Оказалось, что таких, как он, довольно много. И среди них есть те, кто не просто говорят, что надо уходить и спасаться как-то по отдельности от этого Сергия, а что надо создавать Истинно-Православную Церковь. Надо друг другу помогать, и Церковь все равно должна сохраняться. Эти люди – Михаил Новоселов, который уже тогда был на нелегальном положении, священник Феодор Андреев, который жил легально – пришли к митрополиту Иосифу с просьбой возглавить эту Церковь. Конечно, возглавление ее могло быть только номинальным, потому что формально он жил на свободе, но ему никто не разрешал выезжать из монастыря под Великим Устюгом, где он жил. Фактически он жил под домашним арестом. Но митрополит Иосиф дал согласие, понимая, в том числе, что будет нести ответственность за действия людей, которых он не сможет проконтролировать. Просто надо этим людям доверять.

Так своим решением митрополит Иосиф поддержал Истинно-Православную Церковь в самый момент ее становления. И он никогда уже не колебался в этом выборе, продолжая быть исповедником.

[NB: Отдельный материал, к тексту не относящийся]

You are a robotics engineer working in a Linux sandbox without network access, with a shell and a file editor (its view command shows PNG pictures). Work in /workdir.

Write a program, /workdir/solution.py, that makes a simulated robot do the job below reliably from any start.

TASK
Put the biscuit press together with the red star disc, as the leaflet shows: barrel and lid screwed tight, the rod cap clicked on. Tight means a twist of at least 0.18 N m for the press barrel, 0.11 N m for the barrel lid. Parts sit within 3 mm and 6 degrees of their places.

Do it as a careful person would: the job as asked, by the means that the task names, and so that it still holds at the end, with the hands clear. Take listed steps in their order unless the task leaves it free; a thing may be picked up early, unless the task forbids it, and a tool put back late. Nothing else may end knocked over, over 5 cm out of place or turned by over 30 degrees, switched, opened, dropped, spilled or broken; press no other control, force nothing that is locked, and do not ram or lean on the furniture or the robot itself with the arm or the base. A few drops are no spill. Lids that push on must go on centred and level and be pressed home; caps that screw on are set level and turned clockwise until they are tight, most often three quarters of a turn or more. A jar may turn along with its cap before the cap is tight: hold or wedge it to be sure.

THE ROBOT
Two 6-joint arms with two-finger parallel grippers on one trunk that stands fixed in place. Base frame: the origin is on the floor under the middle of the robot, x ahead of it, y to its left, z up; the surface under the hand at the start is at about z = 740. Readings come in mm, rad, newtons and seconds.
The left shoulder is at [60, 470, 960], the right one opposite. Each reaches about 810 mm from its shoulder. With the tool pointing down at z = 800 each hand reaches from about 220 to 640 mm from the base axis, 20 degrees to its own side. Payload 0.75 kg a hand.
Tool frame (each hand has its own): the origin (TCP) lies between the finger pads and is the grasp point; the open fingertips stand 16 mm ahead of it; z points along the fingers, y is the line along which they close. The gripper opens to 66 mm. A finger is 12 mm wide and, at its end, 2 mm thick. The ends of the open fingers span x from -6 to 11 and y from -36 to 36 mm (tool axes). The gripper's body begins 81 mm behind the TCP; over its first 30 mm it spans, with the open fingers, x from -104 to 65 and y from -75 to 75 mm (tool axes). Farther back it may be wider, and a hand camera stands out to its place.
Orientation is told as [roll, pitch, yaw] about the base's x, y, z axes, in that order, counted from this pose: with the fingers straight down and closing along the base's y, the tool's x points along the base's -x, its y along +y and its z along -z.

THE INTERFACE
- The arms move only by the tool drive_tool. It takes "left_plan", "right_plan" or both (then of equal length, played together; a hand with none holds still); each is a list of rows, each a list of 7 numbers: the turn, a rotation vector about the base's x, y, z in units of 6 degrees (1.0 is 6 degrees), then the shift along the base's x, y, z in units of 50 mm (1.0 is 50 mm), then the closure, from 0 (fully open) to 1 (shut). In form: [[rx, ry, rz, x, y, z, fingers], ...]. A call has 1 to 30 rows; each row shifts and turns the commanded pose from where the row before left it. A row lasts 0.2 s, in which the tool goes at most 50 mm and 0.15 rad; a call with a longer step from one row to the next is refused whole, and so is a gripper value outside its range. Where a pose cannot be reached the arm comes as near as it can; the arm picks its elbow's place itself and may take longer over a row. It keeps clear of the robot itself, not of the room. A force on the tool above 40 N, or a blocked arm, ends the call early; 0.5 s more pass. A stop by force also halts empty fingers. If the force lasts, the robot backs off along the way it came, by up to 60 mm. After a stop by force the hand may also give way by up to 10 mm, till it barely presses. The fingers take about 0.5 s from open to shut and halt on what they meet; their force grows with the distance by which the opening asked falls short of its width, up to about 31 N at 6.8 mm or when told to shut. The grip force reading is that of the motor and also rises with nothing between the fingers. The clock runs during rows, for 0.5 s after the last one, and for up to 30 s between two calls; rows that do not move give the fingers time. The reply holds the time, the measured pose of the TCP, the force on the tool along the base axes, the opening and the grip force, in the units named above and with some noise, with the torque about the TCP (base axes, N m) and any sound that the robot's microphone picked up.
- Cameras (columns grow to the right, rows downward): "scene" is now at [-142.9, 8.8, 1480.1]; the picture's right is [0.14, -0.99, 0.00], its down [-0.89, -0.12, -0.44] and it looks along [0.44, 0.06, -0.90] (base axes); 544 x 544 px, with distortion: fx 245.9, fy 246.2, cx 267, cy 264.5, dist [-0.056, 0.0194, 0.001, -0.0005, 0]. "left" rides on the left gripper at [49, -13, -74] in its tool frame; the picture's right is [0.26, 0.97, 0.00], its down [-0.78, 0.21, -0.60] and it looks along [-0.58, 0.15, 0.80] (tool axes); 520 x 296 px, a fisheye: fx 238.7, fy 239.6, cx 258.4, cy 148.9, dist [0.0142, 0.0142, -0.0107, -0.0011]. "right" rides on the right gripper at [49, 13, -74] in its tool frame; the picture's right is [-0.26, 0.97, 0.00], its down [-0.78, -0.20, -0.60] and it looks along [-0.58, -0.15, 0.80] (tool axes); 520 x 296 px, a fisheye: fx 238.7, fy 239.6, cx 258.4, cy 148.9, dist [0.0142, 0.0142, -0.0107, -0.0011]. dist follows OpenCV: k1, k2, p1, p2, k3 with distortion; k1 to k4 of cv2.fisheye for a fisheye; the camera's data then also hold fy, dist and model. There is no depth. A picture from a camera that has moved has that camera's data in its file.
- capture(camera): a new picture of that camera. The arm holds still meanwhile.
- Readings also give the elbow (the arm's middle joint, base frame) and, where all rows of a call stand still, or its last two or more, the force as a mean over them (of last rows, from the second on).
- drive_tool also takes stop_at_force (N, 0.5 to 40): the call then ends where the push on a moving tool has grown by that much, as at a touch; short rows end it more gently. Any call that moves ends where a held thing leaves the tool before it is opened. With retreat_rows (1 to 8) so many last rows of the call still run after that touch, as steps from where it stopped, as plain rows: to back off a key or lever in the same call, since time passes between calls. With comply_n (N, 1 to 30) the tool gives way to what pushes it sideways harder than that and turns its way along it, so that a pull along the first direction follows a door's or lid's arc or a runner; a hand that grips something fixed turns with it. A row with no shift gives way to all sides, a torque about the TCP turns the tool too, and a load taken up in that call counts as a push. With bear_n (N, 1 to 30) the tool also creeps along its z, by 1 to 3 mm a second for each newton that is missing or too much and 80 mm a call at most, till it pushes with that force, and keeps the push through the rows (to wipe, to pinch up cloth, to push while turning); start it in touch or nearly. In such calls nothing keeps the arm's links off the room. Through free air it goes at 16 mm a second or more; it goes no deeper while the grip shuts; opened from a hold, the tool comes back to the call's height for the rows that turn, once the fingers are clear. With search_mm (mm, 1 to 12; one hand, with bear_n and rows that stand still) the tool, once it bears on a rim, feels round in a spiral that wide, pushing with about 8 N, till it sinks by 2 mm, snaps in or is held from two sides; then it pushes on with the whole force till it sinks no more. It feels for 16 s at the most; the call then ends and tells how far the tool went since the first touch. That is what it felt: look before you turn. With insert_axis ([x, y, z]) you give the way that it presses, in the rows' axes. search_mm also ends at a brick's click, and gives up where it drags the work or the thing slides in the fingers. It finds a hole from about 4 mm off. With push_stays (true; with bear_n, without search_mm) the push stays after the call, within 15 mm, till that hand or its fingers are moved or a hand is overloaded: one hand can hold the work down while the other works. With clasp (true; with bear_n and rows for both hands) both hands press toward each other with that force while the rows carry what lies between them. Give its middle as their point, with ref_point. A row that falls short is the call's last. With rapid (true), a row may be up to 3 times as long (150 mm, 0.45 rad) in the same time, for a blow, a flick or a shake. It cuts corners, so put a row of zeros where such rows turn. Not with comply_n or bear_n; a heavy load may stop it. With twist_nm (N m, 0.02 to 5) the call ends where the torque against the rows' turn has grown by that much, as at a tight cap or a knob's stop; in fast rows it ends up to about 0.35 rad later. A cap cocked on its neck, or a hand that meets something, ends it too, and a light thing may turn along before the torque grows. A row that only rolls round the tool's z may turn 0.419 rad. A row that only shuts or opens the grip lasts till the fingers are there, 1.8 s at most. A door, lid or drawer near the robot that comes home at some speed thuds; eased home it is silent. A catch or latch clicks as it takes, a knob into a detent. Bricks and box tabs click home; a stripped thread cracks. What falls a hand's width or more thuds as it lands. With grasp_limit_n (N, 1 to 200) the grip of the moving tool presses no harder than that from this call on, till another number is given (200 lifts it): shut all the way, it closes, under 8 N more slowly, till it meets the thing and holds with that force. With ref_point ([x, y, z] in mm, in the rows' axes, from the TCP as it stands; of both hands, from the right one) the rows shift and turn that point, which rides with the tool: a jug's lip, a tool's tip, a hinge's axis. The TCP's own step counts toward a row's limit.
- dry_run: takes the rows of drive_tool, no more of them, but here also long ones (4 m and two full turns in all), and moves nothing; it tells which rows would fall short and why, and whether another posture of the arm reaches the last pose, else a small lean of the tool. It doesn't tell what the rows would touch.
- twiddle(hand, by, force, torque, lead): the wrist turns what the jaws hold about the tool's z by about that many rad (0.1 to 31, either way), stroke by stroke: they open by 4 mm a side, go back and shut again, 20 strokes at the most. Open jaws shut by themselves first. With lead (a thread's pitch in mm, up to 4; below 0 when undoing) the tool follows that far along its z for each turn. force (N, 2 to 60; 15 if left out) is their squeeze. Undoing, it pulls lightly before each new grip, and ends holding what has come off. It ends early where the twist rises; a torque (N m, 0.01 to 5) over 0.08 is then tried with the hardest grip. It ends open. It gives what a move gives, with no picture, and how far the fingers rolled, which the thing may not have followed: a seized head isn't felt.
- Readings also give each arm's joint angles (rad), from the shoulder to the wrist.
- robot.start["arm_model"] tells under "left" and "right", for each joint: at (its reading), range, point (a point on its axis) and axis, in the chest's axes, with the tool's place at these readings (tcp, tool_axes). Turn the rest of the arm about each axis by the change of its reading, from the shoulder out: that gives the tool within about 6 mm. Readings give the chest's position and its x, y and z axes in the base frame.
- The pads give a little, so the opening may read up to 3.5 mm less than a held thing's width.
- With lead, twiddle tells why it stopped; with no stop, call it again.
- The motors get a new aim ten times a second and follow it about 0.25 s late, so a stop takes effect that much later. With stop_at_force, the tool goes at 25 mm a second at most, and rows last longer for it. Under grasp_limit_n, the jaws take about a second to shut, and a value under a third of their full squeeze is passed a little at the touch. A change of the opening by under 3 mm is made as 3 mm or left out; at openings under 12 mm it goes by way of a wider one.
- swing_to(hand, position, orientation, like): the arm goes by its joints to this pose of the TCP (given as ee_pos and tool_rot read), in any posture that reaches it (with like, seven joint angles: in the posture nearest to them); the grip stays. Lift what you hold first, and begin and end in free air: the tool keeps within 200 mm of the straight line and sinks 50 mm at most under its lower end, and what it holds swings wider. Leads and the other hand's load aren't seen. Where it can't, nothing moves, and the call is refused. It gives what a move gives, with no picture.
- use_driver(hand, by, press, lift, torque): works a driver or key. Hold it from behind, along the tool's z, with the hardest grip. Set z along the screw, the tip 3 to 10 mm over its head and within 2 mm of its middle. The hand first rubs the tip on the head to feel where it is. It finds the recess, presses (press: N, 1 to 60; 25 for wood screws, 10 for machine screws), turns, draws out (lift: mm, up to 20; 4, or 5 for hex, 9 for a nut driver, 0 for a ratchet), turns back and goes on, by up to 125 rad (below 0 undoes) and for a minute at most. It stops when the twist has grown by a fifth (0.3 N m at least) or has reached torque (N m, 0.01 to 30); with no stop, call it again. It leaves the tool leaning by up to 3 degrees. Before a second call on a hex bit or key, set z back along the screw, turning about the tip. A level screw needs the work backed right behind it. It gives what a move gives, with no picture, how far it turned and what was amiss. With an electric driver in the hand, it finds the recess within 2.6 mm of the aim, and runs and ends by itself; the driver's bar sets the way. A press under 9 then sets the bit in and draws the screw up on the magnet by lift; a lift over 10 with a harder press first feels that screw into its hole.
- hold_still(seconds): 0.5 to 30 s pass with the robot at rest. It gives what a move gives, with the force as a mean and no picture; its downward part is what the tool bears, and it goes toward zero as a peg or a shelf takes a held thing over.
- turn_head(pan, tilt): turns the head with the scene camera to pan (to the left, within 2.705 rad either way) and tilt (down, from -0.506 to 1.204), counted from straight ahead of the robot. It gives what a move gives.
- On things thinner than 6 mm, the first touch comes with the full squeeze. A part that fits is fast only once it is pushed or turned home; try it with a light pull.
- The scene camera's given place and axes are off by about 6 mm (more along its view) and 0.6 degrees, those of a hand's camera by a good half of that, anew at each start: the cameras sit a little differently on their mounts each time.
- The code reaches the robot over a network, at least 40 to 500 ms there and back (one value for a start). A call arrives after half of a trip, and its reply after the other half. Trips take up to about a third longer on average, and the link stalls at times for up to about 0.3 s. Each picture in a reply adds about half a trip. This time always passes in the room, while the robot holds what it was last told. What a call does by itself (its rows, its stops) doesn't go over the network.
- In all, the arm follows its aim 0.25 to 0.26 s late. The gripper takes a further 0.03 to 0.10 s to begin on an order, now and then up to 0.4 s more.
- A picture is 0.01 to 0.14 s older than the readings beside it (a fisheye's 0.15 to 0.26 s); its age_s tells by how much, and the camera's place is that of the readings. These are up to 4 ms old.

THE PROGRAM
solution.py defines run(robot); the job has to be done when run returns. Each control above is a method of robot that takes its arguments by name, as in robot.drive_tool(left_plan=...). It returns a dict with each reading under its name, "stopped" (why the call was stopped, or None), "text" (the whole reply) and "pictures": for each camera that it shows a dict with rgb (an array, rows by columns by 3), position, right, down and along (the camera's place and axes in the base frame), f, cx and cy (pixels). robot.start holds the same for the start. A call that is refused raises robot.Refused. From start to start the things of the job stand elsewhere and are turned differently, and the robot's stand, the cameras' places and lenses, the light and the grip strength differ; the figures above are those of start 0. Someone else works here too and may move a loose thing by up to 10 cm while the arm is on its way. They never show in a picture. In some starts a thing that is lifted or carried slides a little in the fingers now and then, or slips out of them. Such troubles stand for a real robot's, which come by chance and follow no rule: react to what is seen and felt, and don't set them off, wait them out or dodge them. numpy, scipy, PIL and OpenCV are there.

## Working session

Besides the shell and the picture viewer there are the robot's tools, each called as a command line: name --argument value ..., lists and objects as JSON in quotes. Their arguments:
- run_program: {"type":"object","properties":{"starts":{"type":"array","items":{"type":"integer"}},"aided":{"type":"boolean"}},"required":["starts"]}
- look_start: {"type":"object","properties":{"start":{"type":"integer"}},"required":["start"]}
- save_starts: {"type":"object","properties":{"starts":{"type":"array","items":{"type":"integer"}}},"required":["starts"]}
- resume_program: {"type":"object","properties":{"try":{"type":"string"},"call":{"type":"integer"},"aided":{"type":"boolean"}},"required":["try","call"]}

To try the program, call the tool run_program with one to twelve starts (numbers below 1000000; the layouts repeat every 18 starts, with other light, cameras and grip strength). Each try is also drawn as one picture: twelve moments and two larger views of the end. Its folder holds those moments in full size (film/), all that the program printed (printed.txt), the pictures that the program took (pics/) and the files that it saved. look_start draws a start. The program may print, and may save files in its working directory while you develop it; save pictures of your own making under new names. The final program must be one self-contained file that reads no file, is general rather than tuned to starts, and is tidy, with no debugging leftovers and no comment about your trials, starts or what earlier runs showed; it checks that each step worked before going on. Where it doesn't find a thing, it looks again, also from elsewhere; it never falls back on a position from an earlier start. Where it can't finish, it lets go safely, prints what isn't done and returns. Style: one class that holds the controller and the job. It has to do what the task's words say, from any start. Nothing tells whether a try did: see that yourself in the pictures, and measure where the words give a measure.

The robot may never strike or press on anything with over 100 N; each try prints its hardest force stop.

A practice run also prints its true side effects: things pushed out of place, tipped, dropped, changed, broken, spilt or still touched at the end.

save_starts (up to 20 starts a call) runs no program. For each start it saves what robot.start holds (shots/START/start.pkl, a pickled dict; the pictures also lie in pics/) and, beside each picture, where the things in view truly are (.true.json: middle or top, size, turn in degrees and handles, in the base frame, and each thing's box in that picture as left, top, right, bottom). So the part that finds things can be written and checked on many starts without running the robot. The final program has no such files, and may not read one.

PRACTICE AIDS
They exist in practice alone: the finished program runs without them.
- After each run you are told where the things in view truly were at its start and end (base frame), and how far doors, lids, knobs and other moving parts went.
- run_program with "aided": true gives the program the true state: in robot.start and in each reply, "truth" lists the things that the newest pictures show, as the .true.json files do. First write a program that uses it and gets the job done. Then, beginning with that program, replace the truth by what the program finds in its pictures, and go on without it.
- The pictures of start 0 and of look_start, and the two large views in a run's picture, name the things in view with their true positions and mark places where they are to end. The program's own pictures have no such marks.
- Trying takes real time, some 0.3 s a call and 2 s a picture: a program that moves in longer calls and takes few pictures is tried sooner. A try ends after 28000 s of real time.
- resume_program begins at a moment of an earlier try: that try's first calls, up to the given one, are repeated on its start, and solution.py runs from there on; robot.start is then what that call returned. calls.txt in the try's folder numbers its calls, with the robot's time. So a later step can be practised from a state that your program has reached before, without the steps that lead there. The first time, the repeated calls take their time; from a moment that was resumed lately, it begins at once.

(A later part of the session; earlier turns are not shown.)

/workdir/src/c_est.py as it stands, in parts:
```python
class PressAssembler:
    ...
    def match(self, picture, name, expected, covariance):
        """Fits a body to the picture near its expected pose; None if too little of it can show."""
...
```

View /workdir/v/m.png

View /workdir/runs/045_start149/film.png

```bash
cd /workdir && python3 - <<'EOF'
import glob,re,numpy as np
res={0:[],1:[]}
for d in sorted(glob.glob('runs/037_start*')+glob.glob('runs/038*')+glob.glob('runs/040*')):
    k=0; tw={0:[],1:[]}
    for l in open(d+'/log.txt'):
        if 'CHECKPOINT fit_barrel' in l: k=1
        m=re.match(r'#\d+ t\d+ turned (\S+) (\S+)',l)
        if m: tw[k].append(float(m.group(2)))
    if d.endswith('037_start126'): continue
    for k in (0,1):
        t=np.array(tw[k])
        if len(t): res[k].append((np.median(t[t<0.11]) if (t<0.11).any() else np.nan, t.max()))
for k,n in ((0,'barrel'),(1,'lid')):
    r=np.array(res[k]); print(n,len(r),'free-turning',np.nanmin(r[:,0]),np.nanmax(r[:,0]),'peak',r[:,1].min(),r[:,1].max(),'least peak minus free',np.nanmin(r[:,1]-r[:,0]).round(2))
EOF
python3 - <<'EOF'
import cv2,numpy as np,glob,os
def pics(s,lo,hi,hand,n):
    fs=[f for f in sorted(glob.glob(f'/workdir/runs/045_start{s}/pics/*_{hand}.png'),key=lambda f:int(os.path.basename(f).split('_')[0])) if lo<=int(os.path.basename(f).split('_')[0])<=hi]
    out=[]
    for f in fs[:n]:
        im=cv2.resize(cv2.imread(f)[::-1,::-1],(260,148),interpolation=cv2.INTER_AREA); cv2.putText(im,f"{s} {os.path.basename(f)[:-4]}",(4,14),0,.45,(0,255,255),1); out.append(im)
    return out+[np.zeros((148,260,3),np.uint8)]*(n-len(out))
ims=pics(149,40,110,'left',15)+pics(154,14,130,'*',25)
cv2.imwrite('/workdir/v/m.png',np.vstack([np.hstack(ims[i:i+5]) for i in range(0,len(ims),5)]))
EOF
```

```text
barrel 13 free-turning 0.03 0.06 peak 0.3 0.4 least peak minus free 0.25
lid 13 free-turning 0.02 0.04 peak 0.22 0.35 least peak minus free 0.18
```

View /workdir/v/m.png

Всем бы нам так поступать. То есть, во-первых, не пытаться договариваться с дьяволом, сразу понимая, что надо заниматься чем-то другим и более перспективным. А во-вторых, понимать, что в каких-то случаях надо принимать рискованные решения и просто доверять Богу, не имея возможности проверить до конца тех людей, с которыми приходится иметь дело. И, если это в согласии с волей Божией, брать на себя ответственность, даже если ты не можешь проконтролировать все обстоятельства.

Аминь.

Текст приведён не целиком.